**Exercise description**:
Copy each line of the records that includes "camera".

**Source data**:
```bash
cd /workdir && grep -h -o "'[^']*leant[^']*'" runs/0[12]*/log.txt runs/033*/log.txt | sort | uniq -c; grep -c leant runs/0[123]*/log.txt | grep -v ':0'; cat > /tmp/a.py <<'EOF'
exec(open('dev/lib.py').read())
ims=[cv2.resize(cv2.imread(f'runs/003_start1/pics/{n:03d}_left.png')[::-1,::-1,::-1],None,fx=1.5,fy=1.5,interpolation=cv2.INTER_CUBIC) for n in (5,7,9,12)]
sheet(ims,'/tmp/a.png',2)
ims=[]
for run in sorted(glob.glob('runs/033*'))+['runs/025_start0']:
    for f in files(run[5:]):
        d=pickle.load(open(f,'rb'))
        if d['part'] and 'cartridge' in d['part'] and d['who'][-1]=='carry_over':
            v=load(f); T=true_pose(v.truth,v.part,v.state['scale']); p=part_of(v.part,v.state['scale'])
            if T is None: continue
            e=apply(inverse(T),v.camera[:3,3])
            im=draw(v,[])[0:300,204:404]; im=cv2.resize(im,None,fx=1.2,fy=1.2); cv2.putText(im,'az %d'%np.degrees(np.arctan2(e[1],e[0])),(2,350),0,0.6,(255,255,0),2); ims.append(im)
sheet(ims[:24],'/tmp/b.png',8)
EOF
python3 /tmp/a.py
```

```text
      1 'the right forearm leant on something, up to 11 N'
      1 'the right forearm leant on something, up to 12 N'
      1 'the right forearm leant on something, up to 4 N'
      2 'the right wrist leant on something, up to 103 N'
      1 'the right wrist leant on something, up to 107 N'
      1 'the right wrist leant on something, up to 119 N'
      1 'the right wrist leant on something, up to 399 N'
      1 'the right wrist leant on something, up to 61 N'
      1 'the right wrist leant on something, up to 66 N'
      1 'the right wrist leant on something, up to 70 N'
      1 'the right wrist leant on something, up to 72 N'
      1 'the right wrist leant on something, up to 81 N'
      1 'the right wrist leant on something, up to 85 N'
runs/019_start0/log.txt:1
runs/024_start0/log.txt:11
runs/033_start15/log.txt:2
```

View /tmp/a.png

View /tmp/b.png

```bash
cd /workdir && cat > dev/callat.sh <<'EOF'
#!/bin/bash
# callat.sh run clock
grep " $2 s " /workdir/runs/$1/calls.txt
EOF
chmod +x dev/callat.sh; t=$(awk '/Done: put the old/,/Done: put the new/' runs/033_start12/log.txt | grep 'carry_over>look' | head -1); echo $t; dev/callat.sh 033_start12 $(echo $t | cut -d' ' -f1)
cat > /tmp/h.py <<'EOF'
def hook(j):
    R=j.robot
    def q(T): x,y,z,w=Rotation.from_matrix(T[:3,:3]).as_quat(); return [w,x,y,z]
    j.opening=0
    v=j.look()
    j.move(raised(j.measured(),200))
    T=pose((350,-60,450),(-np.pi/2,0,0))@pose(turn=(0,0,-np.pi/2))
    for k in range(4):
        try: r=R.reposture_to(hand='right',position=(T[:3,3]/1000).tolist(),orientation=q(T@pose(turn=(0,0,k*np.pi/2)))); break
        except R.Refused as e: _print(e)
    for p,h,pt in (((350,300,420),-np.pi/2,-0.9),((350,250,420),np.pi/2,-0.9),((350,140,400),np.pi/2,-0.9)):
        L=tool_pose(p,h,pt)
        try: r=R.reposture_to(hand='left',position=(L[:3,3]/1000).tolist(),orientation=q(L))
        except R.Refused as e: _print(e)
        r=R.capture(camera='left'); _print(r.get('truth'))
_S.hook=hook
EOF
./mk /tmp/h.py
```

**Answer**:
            e=apply(inverse(T),v.camera[:3,3])
        r=R.capture(camera='left'); _print(r.get('truth'))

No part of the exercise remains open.